Pluripotent embryonic stem cells (ESCs) can differentiate into all somatic cell types, making them a useful platform for studying a variety of cellular phenomena. Furthermore, ESCs can be induced to form aggregates which recapitulate the dynamics of development and morphogenesis. However, many different factors such as gradients of soluble morphogens, direct cell-to-cell signaling, and cell-matrix interactions have all been implicated in directing ESC differentiation. Though the effects of individual factors have been investigated independently, assaying combinatorial effects has proven inherently difficult due to the spatial and temporal dynamics associated with such cues. Dynamic computational models of ESC differentiation can provide powerful insight into how different cues function in combination, both spatially and temporally. By combining particle based diffusion models, cellular agent based approaches, and physical models of morphogenesis, a multiscale rules based modeling framework was created to investigate complex regulatory cues which govern complex morphogenic behavior in 3D ESC aggregates. The objective of this study was to examine how spatial patterns of differentiation by ESCs arise as a function of the microenvironment. The central hypothesis was that heterogeneity associated with soluble morphogens and cell-cell signaling leads to complex spatial patterns in ESC aggregates.

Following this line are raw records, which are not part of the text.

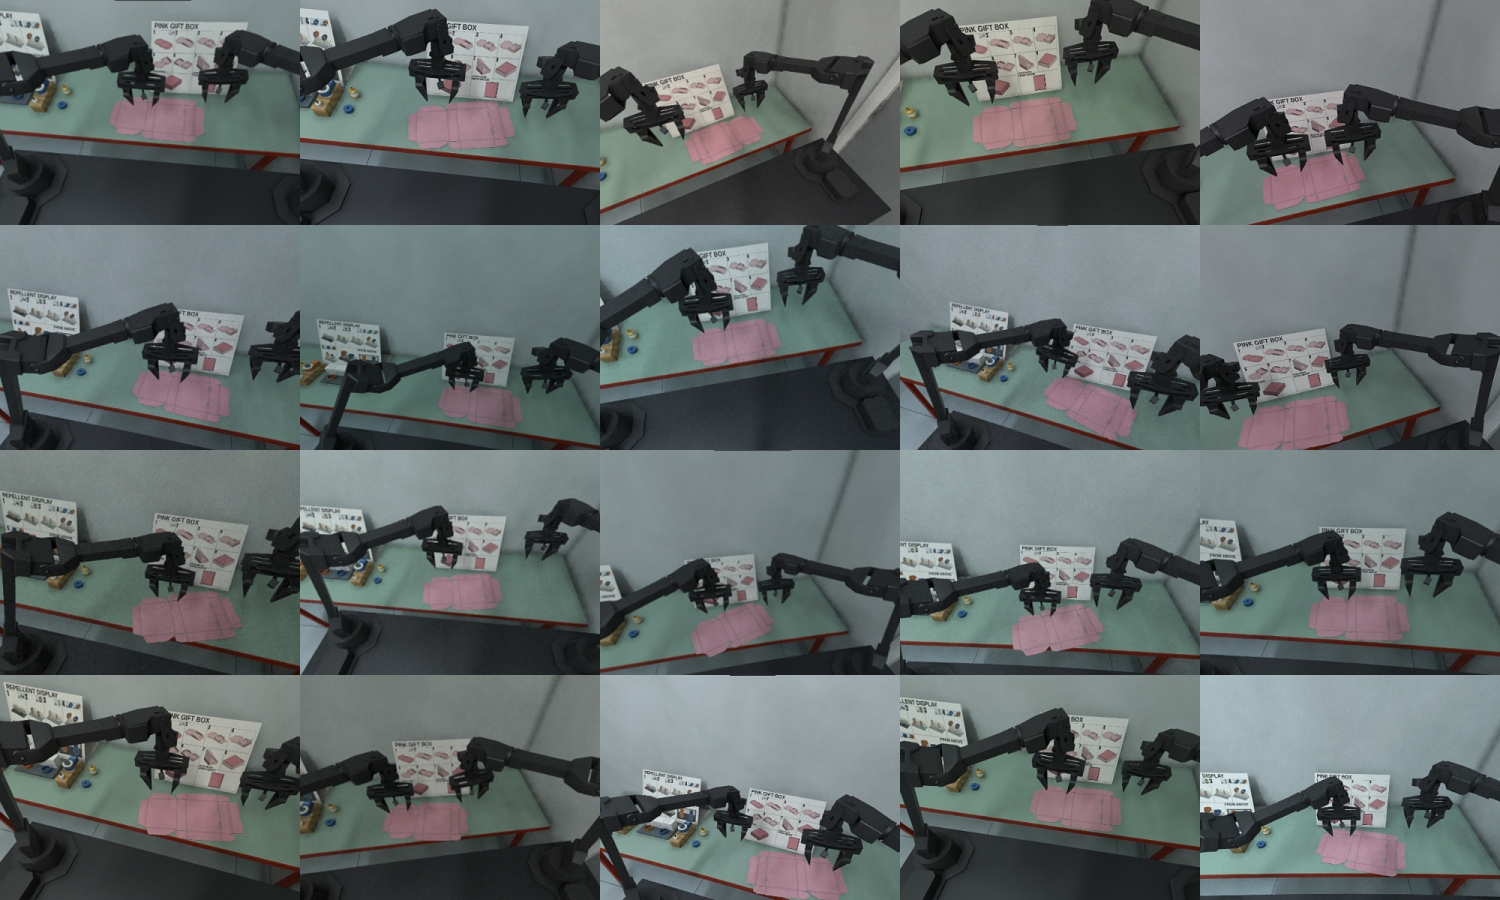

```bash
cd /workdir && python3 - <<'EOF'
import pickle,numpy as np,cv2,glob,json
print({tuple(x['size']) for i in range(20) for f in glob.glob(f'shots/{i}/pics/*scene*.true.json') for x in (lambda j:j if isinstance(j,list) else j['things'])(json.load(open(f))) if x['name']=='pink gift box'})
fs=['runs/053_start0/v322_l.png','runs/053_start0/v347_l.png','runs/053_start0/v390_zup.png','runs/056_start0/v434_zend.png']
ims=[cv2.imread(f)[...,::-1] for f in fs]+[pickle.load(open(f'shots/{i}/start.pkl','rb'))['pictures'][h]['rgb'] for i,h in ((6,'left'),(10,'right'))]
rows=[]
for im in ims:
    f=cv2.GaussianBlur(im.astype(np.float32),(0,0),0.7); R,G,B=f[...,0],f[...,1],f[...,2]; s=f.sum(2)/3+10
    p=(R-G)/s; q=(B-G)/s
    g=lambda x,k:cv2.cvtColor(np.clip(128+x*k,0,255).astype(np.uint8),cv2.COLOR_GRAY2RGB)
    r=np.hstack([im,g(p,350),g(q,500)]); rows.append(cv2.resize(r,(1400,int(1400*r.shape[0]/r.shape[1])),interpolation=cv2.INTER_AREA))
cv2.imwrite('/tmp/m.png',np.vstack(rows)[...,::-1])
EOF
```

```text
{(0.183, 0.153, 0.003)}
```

To test this hypothesis, a computational modeling framework capable of modeling diffusive soluble gradients and cell-cell interactions in multicellular aggregates was developed. Agent based modeling (ABM) captured complex spatio-temporal patterns associated with ESC aggregate differentiation, while a mass spring description accurately captured dynamic cellular behaviors such as movement and division. This served to approximate the physical properties of both the cells and the aggregate, while providing a means to keep track of local cell-cell interactions in a network structure. Soluble interactions via paracrine/autocrine signaling mechanisms were tested within a robust lattice-based diffusion solver by modulating parameters associated with soluble and local cell-cell interactions.
One major issue with agent based modeling of cellular aggregates is quantifying the spatial pattern of differentiation in a manner that is amenable to experimental validation. To address this shortcoming, a novel spatial pattern recognition system was developed which utilized network theory to extract meaningful spatial metrics from networks in which cells are represented as nodes, and the connections between cells are edges. Images were converted to networks using a combination of image analysis algorithms and custom code to create digital networks. By describing the experimental images and computational results in a common space, quantitative comparisons between spatial images and computational models were performed. This technique uncovered a putative paracrine mechanism which could explain size-dependent differences in differentiation of ESC aggregates.
To further probe the molecular mechanism which could lead to pattern formation in early differentiation of ESC aggregates, a multiscale stochastic ordinary differential equation (ODE) system was constructed. This model included mechanisms for soluble LIF signaling and FGF4 signaling, which are produced by ESCs during the differentiation process. The stochastic ODE based model created in this study captured a wide range of spatial patterns, and showed that FGF4 signaling and inherent stochasticity associated with expression of the pluripotency associated transcription factor Nanog play a key role in modulating spatial pattern associated with differentiation. This model provides key insight into why cellular aggregates cultured in different conditions may display different spatial differentiation signatures.
This study further demonstrated the modulatory of network based spatial pattern classification and tested a variety of input image types (2D images, 3D confocal stacks, and 2D histological sections) and a wide range of model systems (mesenchymal and neural differentiation in ESC aggregates and gastrulation in cichlid fish). In the context of cichlid fish, this technique was able to segregate fish into different stages of gastrulation based on spatio-temporal differences in protein and RNA expression. Network derived metrics significantly improved classification of mesenchymal phenotypes, and enabled comparisons across different experiments to describe patterns associated with mesenchymal phenotypes in histological samples. Furthermore, this approach predicted novel feedback mechanisms which can help explain the switch from motor neuron production to oligodendrocyte production (the glial switch) in neural differentiation.
This work represents the first attempt to understand emergent dynamic differentiation patterning that result from integration of multiple cues governing ESC aggregate morphogenesis in 3D via computational modeling strategies. Furthermore, this network approach represents a significant and novel advance in the field of pattern recognition and quantitative biology as the first pattern classification platform which utilizes single cell spatial information and modularly compares across multiple systems of interest.